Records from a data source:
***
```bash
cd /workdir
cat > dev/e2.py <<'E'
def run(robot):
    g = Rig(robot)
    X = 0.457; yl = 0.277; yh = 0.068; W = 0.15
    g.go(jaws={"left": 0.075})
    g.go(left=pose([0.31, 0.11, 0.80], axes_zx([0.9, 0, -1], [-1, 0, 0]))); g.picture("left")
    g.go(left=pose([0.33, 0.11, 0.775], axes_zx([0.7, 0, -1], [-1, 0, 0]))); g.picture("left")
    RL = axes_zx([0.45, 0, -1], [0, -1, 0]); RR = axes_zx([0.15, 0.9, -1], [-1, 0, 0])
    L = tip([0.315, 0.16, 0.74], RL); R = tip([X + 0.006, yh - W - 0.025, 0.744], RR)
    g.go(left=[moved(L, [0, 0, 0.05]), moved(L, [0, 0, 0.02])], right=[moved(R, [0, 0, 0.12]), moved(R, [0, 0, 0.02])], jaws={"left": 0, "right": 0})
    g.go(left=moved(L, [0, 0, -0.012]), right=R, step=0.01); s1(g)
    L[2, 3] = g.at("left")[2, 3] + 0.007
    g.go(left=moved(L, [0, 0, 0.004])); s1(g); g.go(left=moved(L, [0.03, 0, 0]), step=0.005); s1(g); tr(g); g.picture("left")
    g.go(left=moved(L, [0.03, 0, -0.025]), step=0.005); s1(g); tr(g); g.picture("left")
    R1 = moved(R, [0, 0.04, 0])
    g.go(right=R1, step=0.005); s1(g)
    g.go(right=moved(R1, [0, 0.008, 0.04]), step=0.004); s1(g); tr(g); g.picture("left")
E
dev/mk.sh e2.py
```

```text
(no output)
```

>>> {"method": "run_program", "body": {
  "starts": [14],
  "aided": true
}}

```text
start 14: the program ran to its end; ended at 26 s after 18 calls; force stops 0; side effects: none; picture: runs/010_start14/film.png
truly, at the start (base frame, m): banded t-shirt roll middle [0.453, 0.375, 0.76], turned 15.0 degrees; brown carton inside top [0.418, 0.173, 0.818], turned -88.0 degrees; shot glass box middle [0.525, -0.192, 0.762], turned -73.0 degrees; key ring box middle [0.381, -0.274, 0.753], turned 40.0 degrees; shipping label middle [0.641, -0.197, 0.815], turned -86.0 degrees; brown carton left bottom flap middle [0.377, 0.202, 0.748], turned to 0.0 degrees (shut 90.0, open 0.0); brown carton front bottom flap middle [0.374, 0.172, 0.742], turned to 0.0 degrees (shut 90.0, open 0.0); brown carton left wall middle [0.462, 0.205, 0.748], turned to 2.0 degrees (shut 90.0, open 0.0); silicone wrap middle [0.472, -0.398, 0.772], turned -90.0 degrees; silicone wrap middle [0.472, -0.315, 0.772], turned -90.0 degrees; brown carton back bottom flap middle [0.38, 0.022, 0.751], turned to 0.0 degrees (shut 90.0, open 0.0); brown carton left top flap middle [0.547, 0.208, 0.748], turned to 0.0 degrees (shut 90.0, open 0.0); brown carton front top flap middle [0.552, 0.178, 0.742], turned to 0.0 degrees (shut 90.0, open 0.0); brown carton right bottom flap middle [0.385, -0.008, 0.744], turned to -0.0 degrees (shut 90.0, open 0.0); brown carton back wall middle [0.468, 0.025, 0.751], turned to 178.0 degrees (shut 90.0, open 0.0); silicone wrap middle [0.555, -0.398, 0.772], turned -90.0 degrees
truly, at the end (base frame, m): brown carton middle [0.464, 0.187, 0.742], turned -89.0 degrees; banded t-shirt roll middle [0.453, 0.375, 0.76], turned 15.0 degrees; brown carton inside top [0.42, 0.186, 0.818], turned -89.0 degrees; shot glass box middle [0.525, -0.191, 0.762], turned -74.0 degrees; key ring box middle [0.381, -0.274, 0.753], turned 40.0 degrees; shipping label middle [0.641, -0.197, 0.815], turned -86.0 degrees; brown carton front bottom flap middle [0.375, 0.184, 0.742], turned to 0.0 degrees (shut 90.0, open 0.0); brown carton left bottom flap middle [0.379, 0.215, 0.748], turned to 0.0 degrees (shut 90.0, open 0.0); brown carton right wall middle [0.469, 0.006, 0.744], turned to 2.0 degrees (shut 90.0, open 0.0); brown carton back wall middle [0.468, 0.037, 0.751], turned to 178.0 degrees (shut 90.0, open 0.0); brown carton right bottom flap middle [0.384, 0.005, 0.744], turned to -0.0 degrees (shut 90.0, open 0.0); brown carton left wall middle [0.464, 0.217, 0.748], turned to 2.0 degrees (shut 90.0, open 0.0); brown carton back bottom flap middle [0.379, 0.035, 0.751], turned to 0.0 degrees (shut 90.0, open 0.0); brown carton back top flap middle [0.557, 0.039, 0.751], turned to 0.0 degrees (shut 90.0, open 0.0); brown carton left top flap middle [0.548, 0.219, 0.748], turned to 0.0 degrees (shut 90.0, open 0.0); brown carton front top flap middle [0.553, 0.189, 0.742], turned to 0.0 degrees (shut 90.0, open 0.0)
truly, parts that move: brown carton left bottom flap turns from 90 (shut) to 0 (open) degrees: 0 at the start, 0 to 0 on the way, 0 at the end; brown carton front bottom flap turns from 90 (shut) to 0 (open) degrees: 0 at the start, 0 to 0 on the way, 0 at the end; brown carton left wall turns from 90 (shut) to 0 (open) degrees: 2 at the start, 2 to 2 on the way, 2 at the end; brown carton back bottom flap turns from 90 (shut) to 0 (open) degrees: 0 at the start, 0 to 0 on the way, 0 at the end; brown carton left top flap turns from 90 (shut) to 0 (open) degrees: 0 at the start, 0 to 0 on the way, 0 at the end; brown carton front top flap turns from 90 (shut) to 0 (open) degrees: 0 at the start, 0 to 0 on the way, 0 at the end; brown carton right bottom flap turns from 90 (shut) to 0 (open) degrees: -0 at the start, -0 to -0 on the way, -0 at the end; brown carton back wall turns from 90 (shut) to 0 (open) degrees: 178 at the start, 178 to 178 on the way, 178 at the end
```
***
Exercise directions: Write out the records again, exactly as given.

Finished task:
```bash
cd /workdir
cat > dev/e2.py <<'E'
def run(robot):
    g = Rig(robot)
    X = 0.457; yl = 0.277; yh = 0.068; W = 0.15
    g.go(jaws={"left": 0.075})
    g.go(left=pose([0.31, 0.11, 0.80], axes_zx([0.9, 0, -1], [-1, 0, 0]))); g.picture("left")
    g.go(left=pose([0.33, 0.11, 0.775], axes_zx([0.7, 0, -1], [-1, 0, 0]))); g.picture("left")
    RL = axes_zx([0.45, 0, -1], [0, -1, 0]); RR = axes_zx([0.15, 0.9, -1], [-1, 0, 0])
    L = tip([0.315, 0.16, 0.74], RL); R = tip([X + 0.006, yh - W - 0.025, 0.744], RR)
    g.go(left=[moved(L, [0, 0, 0.05]), moved(L, [0, 0, 0.02])], right=[moved(R, [0, 0, 0.12]), moved(R, [0, 0, 0.02])], jaws={"left": 0, "right": 0})
    g.go(left=moved(L, [0, 0, -0.012]), right=R, step=0.01); s1(g)
    L[2, 3] = g.at("left")[2, 3] + 0.007
    g.go(left=moved(L, [0, 0, 0.004])); s1(g); g.go(left=moved(L, [0.03, 0, 0]), step=0.005); s1(g); tr(g); g.picture("left")
    g.go(left=moved(L, [0.03, 0, -0.025]), step=0.005); s1(g); tr(g); g.picture("left")
    R1 = moved(R, [0, 0.04, 0])
    g.go(right=R1, step=0.005); s1(g)
    g.go(right=moved(R1, [0, 0.008, 0.04]), step=0.004); s1(g); tr(g); g.picture("left")
E
dev/mk.sh e2.py
```

```text
(no output)
```

>>> {"method": "run_program", "body": {
  "starts": [14],
  "aided": true
}}

```text
start 14: the program ran to its end; ended at 26 s after 18 calls; force stops 0; side effects: none; picture: runs/010_start14/film.png
truly, at the start (base frame, m): banded t-shirt roll middle [0.453, 0.375, 0.76], turned 15.0 degrees; brown carton inside top [0.418, 0.173, 0.818], turned -88.0 degrees; shot glass box middle [0.525, -0.192, 0.762], turned -73.0 degrees; key ring box middle [0.381, -0.274, 0.753], turned 40.0 degrees; shipping label middle [0.641, -0.197, 0.815], turned -86.0 degrees; brown carton left bottom flap middle [0.377, 0.202, 0.748], turned to 0.0 degrees (shut 90.0, open 0.0); brown carton front bottom flap middle [0.374, 0.172, 0.742], turned to 0.0 degrees (shut 90.0, open 0.0); brown carton left wall middle [0.462, 0.205, 0.748], turned to 2.0 degrees (shut 90.0, open 0.0); silicone wrap middle [0.472, -0.398, 0.772], turned -90.0 degrees; silicone wrap middle [0.472, -0.315, 0.772], turned -90.0 degrees; brown carton back bottom flap middle [0.38, 0.022, 0.751], turned to 0.0 degrees (shut 90.0, open 0.0); brown carton left top flap middle [0.547, 0.208, 0.748], turned to 0.0 degrees (shut 90.0, open 0.0); brown carton front top flap middle [0.552, 0.178, 0.742], turned to 0.0 degrees (shut 90.0, open 0.0); brown carton right bottom flap middle [0.385, -0.008, 0.744], turned to -0.0 degrees (shut 90.0, open 0.0); brown carton back wall middle [0.468, 0.025, 0.751], turned to 178.0 degrees (shut 90.0, open 0.0); silicone wrap middle [0.555, -0.398, 0.772], turned -90.0 degrees
truly, at the end (base frame, m): brown carton middle [0.464, 0.187, 0.742], turned -89.0 degrees; banded t-shirt roll middle [0.453, 0.375, 0.76], turned 15.0 degrees; brown carton inside top [0.42, 0.186, 0.818], turned -89.0 degrees; shot glass box middle [0.525, -0.191, 0.762], turned -74.0 degrees; key ring box middle [0.381, -0.274, 0.753], turned 40.0 degrees; shipping label middle [0.641, -0.197, 0.815], turned -86.0 degrees; brown carton front bottom flap middle [0.375, 0.184, 0.742], turned to 0.0 degrees (shut 90.0, open 0.0); brown carton left bottom flap middle [0.379, 0.215, 0.748], turned to 0.0 degrees (shut 90.0, open 0.0); brown carton right wall middle [0.469, 0.006, 0.744], turned to 2.0 degrees (shut 90.0, open 0.0); brown carton back wall middle [0.468, 0.037, 0.751], turned to 178.0 degrees (shut 90.0, open 0.0); brown carton right bottom flap middle [0.384, 0.005, 0.744], turned to -0.0 degrees (shut 90.0, open 0.0); brown carton left wall middle [0.464, 0.217, 0.748], turned to 2.0 degrees (shut 90.0, open 0.0); brown carton back bottom flap middle [0.379, 0.035, 0.751], turned to 0.0 degrees (shut 90.0, open 0.0); brown carton back top flap middle [0.557, 0.039, 0.751], turned to 0.0 degrees (shut 90.0, open 0.0); brown carton left top flap middle [0.548, 0.219, 0.748], turned to 0.0 degrees (shut 90.0, open 0.0); brown carton front top flap middle [0.553, 0.189, 0.742], turned to 0.0 degrees (shut 90.0, open 0.0)
truly, parts that move: brown carton left bottom flap turns from 90 (shut) to 0 (open) degrees: 0 at the start, 0 to 0 on the way, 0 at the end; brown carton front bottom flap turns from 90 (shut) to 0 (open) degrees: 0 at the start, 0 to 0 on the way, 0 at the end; brown carton left wall turns from 90 (shut) to 0 (open) degrees: 2 at the start, 2 to 2 on the way, 2 at the end; brown carton back bottom flap turns from 90 (shut) to 0 (open) degrees: 0 at the start, 0 to 0 on the way, 0 at the end; brown carton left top flap turns from 90 (shut) to 0 (open) degrees: 0 at the start, 0 to 0 on the way, 0 at the end; brown carton front top flap turns from 90 (shut) to 0 (open) degrees: 0 at the start, 0 to 0 on the way, 0 at the end; brown carton right bottom flap turns from 90 (shut) to 0 (open) degrees: -0 at the start, -0 to -0 on the way, -0 at the end; brown carton back wall turns from 90 (shut) to 0 (open) degrees: 178 at the start, 178 to 178 on the way, 178 at the end
```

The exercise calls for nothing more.